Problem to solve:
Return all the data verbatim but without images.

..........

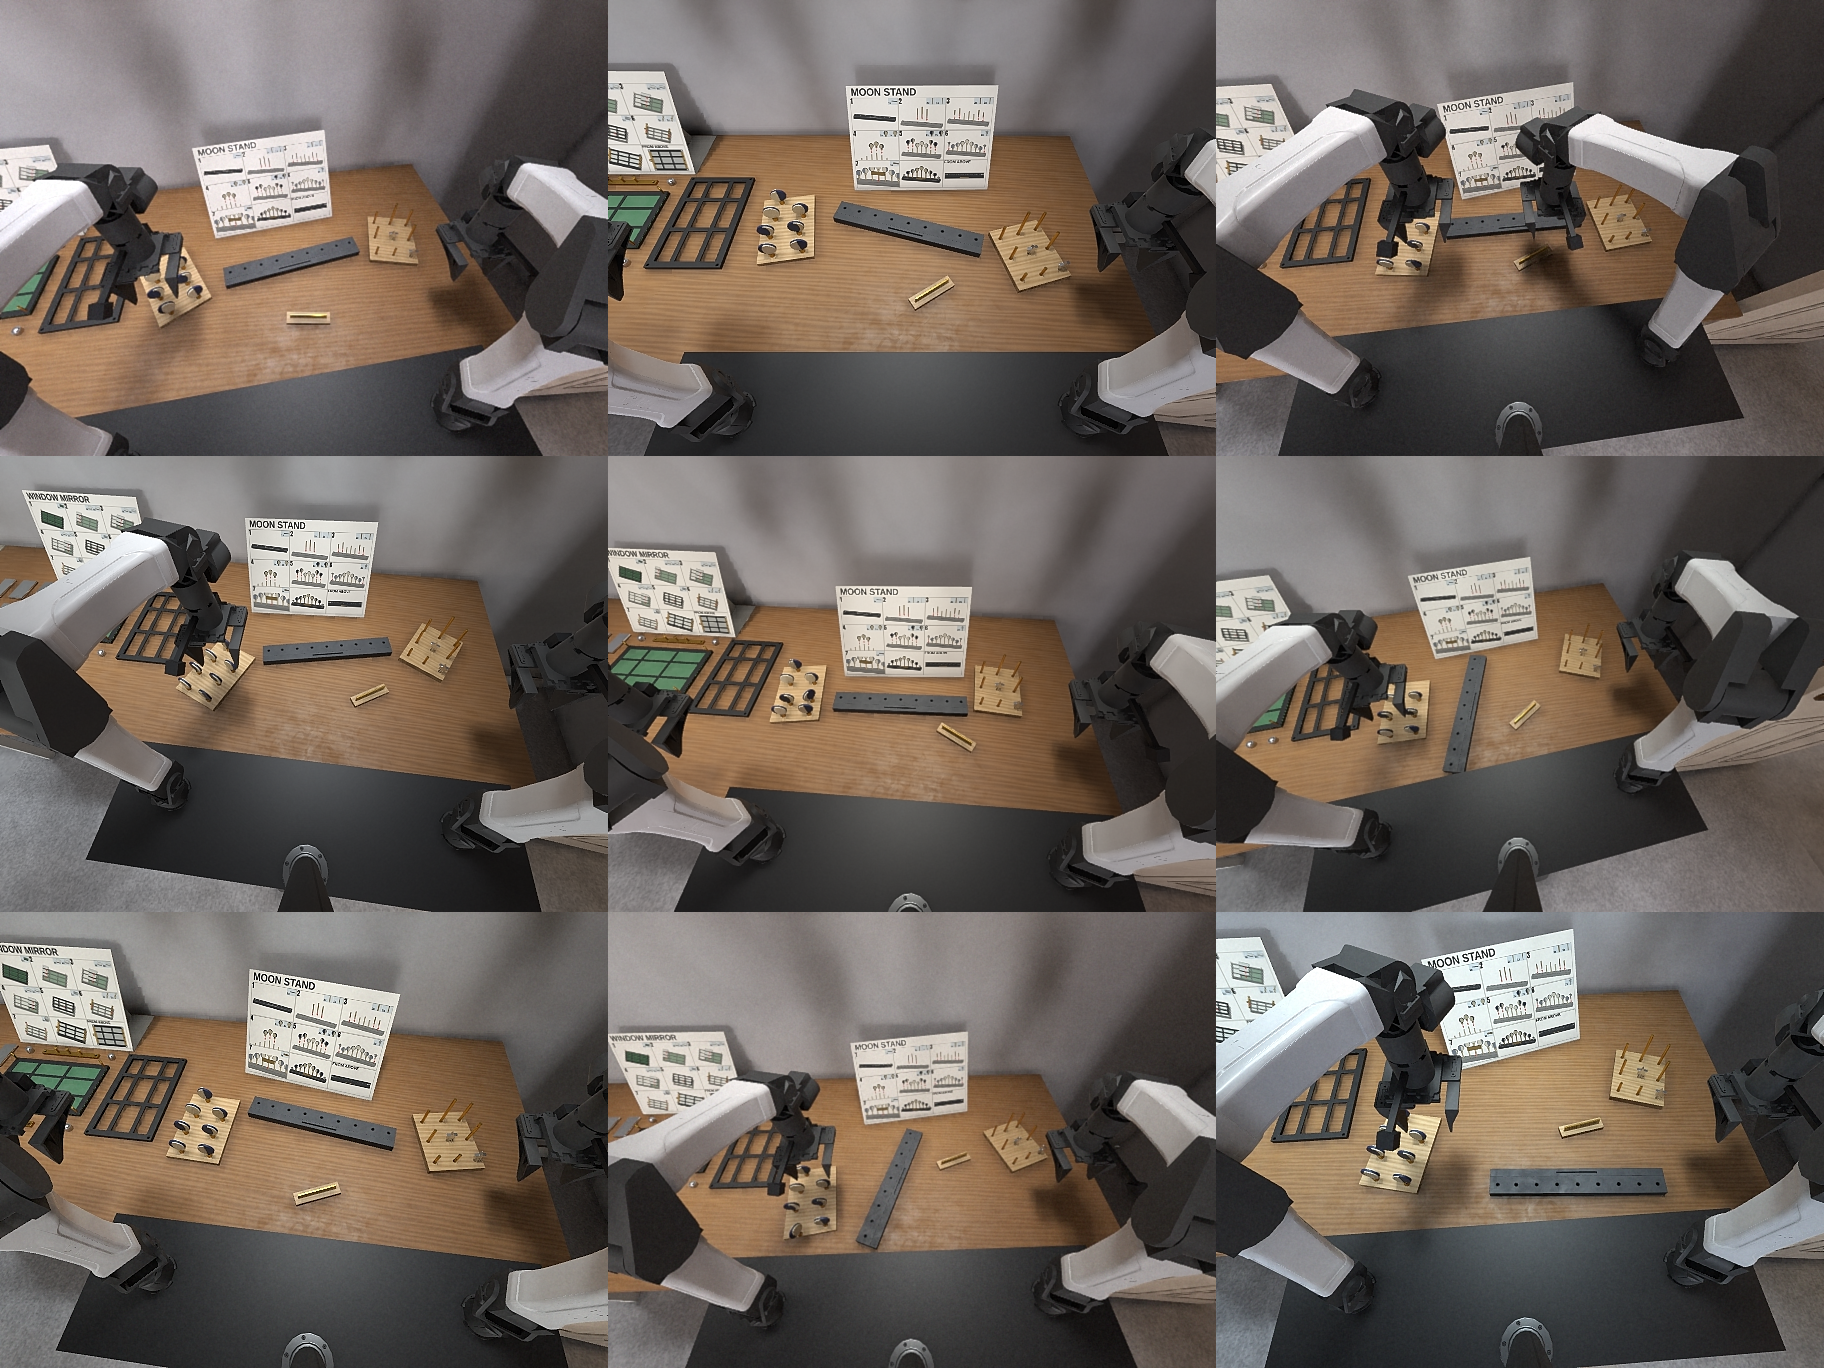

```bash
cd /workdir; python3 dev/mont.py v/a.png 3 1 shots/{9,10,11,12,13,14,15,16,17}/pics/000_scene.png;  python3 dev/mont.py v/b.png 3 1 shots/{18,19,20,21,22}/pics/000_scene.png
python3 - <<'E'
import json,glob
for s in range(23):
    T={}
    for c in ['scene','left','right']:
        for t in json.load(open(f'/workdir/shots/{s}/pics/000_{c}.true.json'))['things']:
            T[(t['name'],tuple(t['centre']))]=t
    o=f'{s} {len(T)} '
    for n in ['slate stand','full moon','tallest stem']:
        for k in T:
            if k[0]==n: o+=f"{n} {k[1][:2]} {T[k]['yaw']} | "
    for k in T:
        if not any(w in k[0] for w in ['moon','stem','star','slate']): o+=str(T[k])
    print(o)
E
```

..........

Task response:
```bash
cd /workdir; python3 dev/mont.py v/a.png 3 1 shots/{9,10,11,12,13,14,15,16,17}/pics/000_scene.png;  python3 dev/mont.py v/b.png 3 1 shots/{18,19,20,21,22}/pics/000_scene.png
python3 - <<'E'
import json,glob
for s in range(23):
    T={}
    for c in ['scene','left','right']:
        for t in json.load(open(f'/workdir/shots/{s}/pics/000_{c}.true.json'))['things']:
            T[(t['name'],tuple(t['centre']))]=t
    o=f'{s} {len(T)} '
    for n in ['slate stand','full moon','tallest stem']:
        for k in T:
            if k[0]==n: o+=f"{n} {k[1][:2]} {T[k]['yaw']} | "
    for k in T:
        if not any(w in k[0] for w in ['moon','stem','star','slate']): o+=str(T[k])
    print(o)
E
```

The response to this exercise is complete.